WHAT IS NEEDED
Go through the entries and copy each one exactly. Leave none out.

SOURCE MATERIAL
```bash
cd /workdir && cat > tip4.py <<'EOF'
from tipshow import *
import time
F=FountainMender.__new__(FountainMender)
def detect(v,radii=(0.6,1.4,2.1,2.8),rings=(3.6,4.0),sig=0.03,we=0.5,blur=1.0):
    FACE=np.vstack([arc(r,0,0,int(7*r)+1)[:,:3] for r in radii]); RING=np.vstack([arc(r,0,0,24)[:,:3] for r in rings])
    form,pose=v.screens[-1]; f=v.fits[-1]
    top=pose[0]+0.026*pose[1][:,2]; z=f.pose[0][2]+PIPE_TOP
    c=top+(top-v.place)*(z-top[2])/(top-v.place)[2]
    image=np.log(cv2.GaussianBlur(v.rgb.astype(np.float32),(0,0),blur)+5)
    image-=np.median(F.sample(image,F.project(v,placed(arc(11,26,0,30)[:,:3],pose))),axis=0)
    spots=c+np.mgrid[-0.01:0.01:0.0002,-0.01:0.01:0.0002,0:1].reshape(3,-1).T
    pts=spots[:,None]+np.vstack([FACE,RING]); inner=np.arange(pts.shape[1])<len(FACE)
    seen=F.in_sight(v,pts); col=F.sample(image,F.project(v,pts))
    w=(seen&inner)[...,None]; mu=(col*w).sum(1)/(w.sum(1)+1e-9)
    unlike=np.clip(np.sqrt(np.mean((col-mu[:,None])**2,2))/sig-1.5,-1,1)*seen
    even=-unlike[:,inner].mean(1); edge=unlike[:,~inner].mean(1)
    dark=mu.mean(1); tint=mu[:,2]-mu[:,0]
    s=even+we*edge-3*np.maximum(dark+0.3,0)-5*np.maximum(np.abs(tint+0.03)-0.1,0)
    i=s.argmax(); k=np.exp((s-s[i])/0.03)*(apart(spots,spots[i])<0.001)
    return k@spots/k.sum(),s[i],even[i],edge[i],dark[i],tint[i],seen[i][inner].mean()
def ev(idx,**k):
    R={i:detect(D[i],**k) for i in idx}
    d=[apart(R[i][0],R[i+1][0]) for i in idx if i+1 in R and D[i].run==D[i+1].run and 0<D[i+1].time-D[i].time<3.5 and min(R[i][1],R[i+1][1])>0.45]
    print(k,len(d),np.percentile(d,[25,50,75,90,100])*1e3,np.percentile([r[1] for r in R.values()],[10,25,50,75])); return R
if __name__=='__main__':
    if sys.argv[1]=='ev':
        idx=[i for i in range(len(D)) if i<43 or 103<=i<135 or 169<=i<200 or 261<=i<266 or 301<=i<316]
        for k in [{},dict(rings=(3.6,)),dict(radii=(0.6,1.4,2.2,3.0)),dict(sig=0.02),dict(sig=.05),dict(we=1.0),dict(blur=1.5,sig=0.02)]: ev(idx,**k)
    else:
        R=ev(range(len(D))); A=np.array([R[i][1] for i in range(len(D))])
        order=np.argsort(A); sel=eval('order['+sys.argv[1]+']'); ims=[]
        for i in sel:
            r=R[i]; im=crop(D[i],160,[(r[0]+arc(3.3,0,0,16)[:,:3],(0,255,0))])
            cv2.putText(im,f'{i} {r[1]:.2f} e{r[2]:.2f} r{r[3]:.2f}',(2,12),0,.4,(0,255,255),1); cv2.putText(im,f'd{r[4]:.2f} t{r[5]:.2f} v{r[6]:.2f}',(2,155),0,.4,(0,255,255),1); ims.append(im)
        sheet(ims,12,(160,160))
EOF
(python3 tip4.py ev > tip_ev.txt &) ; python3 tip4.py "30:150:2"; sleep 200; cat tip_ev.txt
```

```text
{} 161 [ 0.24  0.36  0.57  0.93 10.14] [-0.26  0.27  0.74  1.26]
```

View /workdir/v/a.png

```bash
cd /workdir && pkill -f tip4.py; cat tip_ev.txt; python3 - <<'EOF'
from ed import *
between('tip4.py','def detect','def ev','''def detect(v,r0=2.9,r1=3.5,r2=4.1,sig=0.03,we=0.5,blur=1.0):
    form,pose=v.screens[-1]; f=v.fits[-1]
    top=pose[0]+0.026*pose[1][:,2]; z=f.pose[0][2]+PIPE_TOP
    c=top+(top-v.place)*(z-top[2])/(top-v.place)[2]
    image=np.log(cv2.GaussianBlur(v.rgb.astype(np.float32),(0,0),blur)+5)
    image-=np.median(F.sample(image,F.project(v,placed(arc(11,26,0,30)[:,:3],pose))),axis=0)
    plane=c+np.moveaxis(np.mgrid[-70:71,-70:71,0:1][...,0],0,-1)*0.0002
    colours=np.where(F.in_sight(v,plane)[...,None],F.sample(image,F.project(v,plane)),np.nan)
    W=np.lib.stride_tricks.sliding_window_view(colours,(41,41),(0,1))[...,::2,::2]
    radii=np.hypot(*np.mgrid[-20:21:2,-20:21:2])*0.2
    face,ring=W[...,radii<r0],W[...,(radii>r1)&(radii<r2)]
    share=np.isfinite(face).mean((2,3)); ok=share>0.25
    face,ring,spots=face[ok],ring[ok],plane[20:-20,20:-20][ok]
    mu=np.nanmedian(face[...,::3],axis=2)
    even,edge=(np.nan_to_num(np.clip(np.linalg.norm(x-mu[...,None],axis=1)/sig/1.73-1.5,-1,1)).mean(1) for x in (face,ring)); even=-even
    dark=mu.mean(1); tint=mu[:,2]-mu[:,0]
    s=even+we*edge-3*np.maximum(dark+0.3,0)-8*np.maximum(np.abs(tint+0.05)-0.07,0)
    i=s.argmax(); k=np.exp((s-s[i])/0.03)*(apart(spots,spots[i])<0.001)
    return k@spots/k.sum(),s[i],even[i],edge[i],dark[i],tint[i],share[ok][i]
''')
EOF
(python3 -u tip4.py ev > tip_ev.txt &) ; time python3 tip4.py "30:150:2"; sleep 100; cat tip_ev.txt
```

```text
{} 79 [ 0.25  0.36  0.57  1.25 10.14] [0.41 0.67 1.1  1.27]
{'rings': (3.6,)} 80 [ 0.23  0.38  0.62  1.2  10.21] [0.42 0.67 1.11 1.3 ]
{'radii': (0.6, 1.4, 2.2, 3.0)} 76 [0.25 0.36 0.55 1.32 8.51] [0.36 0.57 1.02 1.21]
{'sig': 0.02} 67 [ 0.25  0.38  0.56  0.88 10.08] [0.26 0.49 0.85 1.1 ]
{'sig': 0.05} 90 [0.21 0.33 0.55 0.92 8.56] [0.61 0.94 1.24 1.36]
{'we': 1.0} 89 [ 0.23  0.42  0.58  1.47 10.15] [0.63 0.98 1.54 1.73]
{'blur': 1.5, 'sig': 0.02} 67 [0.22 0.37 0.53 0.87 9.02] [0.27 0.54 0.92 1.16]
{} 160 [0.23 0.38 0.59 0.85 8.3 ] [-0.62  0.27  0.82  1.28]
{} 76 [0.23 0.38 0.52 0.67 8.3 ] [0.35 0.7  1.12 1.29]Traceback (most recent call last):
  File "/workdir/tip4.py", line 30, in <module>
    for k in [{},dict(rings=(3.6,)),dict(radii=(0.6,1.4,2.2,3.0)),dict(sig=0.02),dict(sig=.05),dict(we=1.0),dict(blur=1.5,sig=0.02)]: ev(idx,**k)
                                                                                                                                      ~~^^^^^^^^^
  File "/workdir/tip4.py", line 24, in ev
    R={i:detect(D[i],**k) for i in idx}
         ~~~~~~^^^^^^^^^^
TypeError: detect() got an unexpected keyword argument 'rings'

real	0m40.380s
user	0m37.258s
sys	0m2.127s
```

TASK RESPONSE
```bash
cd /workdir && cat > tip4.py <<'EOF'
from tipshow import *
import time
F=FountainMender.__new__(FountainMender)
def detect(v,radii=(0.6,1.4,2.1,2.8),rings=(3.6,4.0),sig=0.03,we=0.5,blur=1.0):
    FACE=np.vstack([arc(r,0,0,int(7*r)+1)[:,:3] for r in radii]); RING=np.vstack([arc(r,0,0,24)[:,:3] for r in rings])
    form,pose=v.screens[-1]; f=v.fits[-1]
    top=pose[0]+0.026*pose[1][:,2]; z=f.pose[0][2]+PIPE_TOP
    c=top+(top-v.place)*(z-top[2])/(top-v.place)[2]
    image=np.log(cv2.GaussianBlur(v.rgb.astype(np.float32),(0,0),blur)+5)
    image-=np.median(F.sample(image,F.project(v,placed(arc(11,26,0,30)[:,:3],pose))),axis=0)
    spots=c+np.mgrid[-0.01:0.01:0.0002,-0.01:0.01:0.0002,0:1].reshape(3,-1).T
    pts=spots[:,None]+np.vstack([FACE,RING]); inner=np.arange(pts.shape[1])<len(FACE)
    seen=F.in_sight(v,pts); col=F.sample(image,F.project(v,pts))
    w=(seen&inner)[...,None]; mu=(col*w).sum(1)/(w.sum(1)+1e-9)
    unlike=np.clip(np.sqrt(np.mean((col-mu[:,None])**2,2))/sig-1.5,-1,1)*seen
    even=-unlike[:,inner].mean(1); edge=unlike[:,~inner].mean(1)
    dark=mu.mean(1); tint=mu[:,2]-mu[:,0]
    s=even+we*edge-3*np.maximum(dark+0.3,0)-5*np.maximum(np.abs(tint+0.03)-0.1,0)
    i=s.argmax(); k=np.exp((s-s[i])/0.03)*(apart(spots,spots[i])<0.001)
    return k@spots/k.sum(),s[i],even[i],edge[i],dark[i],tint[i],seen[i][inner].mean()
def ev(idx,**k):
    R={i:detect(D[i],**k) for i in idx}
    d=[apart(R[i][0],R[i+1][0]) for i in idx if i+1 in R and D[i].run==D[i+1].run and 0<D[i+1].time-D[i].time<3.5 and min(R[i][1],R[i+1][1])>0.45]
    print(k,len(d),np.percentile(d,[25,50,75,90,100])*1e3,np.percentile([r[1] for r in R.values()],[10,25,50,75])); return R
if __name__=='__main__':
    if sys.argv[1]=='ev':
        idx=[i for i in range(len(D)) if i<43 or 103<=i<135 or 169<=i<200 or 261<=i<266 or 301<=i<316]
        for k in [{},dict(rings=(3.6,)),dict(radii=(0.6,1.4,2.2,3.0)),dict(sig=0.02),dict(sig=.05),dict(we=1.0),dict(blur=1.5,sig=0.02)]: ev(idx,**k)
    else:
        R=ev(range(len(D))); A=np.array([R[i][1] for i in range(len(D))])
        order=np.argsort(A); sel=eval('order['+sys.argv[1]+']'); ims=[]
        for i in sel:
            r=R[i]; im=crop(D[i],160,[(r[0]+arc(3.3,0,0,16)[:,:3],(0,255,0))])
            cv2.putText(im,f'{i} {r[1]:.2f} e{r[2]:.2f} r{r[3]:.2f}',(2,12),0,.4,(0,255,255),1); cv2.putText(im,f'd{r[4]:.2f} t{r[5]:.2f} v{r[6]:.2f}',(2,155),0,.4,(0,255,255),1); ims.append(im)
        sheet(ims,12,(160,160))
EOF
(python3 tip4.py ev > tip_ev.txt &) ; python3 tip4.py "30:150:2"; sleep 200; cat tip_ev.txt
```

```text
{} 161 [ 0.24  0.36  0.57  0.93 10.14] [-0.26  0.27  0.74  1.26]
```

View /workdir/v/a.png

```bash
cd /workdir && pkill -f tip4.py; cat tip_ev.txt; python3 - <<'EOF'
from ed import *
between('tip4.py','def detect','def ev','''def detect(v,r0=2.9,r1=3.5,r2=4.1,sig=0.03,we=0.5,blur=1.0):
    form,pose=v.screens[-1]; f=v.fits[-1]
    top=pose[0]+0.026*pose[1][:,2]; z=f.pose[0][2]+PIPE_TOP
    c=top+(top-v.place)*(z-top[2])/(top-v.place)[2]
    image=np.log(cv2.GaussianBlur(v.rgb.astype(np.float32),(0,0),blur)+5)
    image-=np.median(F.sample(image,F.project(v,placed(arc(11,26,0,30)[:,:3],pose))),axis=0)
    plane=c+np.moveaxis(np.mgrid[-70:71,-70:71,0:1][...,0],0,-1)*0.0002
    colours=np.where(F.in_sight(v,plane)[...,None],F.sample(image,F.project(v,plane)),np.nan)
    W=np.lib.stride_tricks.sliding_window_view(colours,(41,41),(0,1))[...,::2,::2]
    radii=np.hypot(*np.mgrid[-20:21:2,-20:21:2])*0.2
    face,ring=W[...,radii<r0],W[...,(radii>r1)&(radii<r2)]
    share=np.isfinite(face).mean((2,3)); ok=share>0.25
    face,ring,spots=face[ok],ring[ok],plane[20:-20,20:-20][ok]
    mu=np.nanmedian(face[...,::3],axis=2)
    even,edge=(np.nan_to_num(np.clip(np.linalg.norm(x-mu[...,None],axis=1)/sig/1.73-1.5,-1,1)).mean(1) for x in (face,ring)); even=-even
    dark=mu.mean(1); tint=mu[:,2]-mu[:,0]
    s=even+we*edge-3*np.maximum(dark+0.3,0)-8*np.maximum(np.abs(tint+0.05)-0.07,0)
    i=s.argmax(); k=np.exp((s-s[i])/0.03)*(apart(spots,spots[i])<0.001)
    return k@spots/k.sum(),s[i],even[i],edge[i],dark[i],tint[i],share[ok][i]
''')
EOF
(python3 -u tip4.py ev > tip_ev.txt &) ; time python3 tip4.py "30:150:2"; sleep 100; cat tip_ev.txt
```

```text
{} 79 [ 0.25  0.36  0.57  1.25 10.14] [0.41 0.67 1.1  1.27]
{'rings': (3.6,)} 80 [ 0.23  0.38  0.62  1.2  10.21] [0.42 0.67 1.11 1.3 ]
{'radii': (0.6, 1.4, 2.2, 3.0)} 76 [0.25 0.36 0.55 1.32 8.51] [0.36 0.57 1.02 1.21]
{'sig': 0.02} 67 [ 0.25  0.38  0.56  0.88 10.08] [0.26 0.49 0.85 1.1 ]
{'sig': 0.05} 90 [0.21 0.33 0.55 0.92 8.56] [0.61 0.94 1.24 1.36]
{'we': 1.0} 89 [ 0.23  0.42  0.58  1.47 10.15] [0.63 0.98 1.54 1.73]
{'blur': 1.5, 'sig': 0.02} 67 [0.22 0.37 0.53 0.87 9.02] [0.27 0.54 0.92 1.16]
{} 160 [0.23 0.38 0.59 0.85 8.3 ] [-0.62  0.27  0.82  1.28]
{} 76 [0.23 0.38 0.52 0.67 8.3 ] [0.35 0.7  1.12 1.29]Traceback (most recent call last):
  File "/workdir/tip4.py", line 30, in <module>
    for k in [{},dict(rings=(3.6,)),dict(radii=(0.6,1.4,2.2,3.0)),dict(sig=0.02),dict(sig=.05),dict(we=1.0),dict(blur=1.5,sig=0.02)]: ev(idx,**k)
                                                                                                                                      ~~^^^^^^^^^
  File "/workdir/tip4.py", line 24, in ev
    R={i:detect(D[i],**k) for i in idx}
         ~~~~~~^^^^^^^^^^
TypeError: detect() got an unexpected keyword argument 'rings'

real	0m40.380s
user	0m37.258s
sys	0m2.127s
```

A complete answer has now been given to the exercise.